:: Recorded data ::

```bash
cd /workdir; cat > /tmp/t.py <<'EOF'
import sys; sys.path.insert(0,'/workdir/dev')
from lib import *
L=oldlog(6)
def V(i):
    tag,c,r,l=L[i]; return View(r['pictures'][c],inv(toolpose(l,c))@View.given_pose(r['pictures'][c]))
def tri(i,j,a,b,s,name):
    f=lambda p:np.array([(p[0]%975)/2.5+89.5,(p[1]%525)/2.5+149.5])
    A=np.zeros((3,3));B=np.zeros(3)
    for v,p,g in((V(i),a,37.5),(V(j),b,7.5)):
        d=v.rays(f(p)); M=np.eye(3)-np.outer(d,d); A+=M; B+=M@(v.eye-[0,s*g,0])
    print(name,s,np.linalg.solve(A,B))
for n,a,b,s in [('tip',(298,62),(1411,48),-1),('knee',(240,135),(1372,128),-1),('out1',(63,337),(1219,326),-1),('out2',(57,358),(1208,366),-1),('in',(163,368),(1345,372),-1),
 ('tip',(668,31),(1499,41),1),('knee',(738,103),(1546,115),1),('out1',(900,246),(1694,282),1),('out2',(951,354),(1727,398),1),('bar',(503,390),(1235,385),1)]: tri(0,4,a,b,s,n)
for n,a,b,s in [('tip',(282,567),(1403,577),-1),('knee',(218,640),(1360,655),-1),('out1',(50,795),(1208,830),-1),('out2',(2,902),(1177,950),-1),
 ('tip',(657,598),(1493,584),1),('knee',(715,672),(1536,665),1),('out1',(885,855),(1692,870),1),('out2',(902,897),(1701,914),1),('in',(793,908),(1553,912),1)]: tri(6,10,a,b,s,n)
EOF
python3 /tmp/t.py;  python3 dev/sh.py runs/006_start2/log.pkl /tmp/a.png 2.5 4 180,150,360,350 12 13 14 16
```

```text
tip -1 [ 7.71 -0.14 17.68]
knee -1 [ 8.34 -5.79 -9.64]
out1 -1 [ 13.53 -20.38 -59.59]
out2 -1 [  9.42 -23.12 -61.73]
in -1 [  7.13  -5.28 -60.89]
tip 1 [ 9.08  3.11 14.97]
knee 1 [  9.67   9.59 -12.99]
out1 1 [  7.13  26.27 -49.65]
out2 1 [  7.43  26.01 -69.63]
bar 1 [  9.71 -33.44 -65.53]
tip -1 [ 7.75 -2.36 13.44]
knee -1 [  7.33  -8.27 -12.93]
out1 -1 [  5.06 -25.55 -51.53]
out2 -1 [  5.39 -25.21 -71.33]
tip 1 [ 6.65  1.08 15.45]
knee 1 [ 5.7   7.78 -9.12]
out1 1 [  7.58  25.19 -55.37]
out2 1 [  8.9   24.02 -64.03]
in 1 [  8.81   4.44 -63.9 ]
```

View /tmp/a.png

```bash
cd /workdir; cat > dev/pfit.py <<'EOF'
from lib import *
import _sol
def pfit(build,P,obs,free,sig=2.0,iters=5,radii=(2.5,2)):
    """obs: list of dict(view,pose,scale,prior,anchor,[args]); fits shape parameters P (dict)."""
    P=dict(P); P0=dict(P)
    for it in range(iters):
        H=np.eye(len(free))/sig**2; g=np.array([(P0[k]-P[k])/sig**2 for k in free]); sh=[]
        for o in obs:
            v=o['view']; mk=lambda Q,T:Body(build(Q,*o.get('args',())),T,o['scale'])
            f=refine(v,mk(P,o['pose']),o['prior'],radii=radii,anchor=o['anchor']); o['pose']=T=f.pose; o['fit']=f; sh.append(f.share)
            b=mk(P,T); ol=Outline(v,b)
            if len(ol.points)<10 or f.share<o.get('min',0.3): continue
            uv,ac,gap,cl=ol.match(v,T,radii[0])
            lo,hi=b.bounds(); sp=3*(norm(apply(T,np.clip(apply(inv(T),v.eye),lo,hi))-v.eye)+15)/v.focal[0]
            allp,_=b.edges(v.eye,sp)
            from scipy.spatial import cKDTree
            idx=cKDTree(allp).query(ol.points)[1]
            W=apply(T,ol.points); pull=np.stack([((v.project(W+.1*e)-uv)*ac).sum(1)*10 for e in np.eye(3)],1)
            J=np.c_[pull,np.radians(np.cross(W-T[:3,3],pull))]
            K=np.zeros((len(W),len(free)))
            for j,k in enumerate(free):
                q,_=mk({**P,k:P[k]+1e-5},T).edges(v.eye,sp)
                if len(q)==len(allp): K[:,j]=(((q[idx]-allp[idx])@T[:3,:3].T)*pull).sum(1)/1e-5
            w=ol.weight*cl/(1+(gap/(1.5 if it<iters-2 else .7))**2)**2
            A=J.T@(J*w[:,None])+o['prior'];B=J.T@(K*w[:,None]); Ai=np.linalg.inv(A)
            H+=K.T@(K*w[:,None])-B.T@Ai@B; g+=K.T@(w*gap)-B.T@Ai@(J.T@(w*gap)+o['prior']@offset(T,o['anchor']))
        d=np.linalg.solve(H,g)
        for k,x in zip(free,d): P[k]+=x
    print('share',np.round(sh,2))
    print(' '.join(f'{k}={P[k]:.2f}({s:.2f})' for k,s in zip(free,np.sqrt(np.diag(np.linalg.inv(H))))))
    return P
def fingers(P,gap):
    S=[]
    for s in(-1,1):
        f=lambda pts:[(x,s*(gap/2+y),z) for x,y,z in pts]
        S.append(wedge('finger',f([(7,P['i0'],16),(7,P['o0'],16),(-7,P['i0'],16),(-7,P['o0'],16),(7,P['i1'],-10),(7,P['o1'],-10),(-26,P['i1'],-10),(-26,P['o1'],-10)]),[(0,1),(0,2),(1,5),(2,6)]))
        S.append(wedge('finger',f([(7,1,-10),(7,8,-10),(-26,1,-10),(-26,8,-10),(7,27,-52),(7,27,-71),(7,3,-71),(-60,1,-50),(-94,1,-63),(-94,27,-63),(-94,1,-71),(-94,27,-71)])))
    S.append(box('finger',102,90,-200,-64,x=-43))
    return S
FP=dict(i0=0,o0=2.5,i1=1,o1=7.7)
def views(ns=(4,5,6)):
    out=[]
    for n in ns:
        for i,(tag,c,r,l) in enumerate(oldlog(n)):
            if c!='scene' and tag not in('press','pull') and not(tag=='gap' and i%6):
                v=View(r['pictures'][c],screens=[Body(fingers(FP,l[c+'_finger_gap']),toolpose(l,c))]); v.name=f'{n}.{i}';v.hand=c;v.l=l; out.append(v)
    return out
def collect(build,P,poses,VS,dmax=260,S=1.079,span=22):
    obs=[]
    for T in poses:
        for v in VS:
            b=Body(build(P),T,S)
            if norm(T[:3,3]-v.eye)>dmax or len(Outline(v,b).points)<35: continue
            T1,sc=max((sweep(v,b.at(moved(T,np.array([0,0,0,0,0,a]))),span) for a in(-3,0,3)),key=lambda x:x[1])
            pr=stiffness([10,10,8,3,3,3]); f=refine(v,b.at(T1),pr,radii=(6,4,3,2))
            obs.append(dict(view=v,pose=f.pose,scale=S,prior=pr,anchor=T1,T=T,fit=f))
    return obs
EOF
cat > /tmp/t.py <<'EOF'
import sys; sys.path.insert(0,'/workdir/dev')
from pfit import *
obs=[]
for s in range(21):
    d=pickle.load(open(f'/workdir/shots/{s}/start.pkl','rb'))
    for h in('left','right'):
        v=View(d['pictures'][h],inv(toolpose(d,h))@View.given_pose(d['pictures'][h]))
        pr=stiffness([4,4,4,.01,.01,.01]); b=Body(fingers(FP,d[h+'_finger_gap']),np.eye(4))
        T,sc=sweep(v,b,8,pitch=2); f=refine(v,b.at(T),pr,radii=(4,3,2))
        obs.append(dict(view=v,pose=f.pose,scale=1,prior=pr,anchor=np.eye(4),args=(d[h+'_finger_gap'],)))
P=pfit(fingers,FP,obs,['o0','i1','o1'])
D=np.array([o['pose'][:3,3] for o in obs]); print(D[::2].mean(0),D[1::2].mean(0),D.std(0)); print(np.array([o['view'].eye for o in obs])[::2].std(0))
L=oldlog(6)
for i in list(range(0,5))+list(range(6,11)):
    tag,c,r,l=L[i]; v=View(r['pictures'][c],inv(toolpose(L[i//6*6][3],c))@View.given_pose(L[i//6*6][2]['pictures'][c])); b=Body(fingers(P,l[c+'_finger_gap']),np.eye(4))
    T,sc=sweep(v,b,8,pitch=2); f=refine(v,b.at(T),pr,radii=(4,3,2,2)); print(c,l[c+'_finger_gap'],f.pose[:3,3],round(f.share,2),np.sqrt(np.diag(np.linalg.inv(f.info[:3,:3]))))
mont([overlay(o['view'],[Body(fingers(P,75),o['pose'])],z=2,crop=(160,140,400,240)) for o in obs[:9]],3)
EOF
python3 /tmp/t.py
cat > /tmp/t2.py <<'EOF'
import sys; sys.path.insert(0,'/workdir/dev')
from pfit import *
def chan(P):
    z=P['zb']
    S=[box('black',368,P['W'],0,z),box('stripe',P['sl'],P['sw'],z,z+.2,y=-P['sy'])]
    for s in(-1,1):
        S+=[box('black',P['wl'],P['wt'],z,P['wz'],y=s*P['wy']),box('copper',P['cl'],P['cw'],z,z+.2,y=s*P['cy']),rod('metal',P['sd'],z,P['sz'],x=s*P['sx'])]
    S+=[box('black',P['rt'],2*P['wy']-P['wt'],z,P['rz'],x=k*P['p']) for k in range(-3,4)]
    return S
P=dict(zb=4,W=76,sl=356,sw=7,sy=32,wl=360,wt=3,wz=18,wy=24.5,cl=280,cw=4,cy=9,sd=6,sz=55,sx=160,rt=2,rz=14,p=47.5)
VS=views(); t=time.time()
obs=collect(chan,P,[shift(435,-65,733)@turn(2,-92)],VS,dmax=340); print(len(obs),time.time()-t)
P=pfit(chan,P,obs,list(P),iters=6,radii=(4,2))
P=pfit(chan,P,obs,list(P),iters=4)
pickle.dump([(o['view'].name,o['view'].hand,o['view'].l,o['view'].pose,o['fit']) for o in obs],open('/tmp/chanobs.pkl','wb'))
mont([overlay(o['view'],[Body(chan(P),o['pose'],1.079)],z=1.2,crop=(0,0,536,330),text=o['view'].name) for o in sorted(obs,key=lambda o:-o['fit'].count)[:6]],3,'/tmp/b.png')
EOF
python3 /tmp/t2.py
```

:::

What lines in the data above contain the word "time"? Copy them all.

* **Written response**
VS=views(); t=time.time()
obs=collect(chan,P,[shift(435,-65,733)@turn(2,-92)],VS,dmax=340); print(len(obs),time.time()-t)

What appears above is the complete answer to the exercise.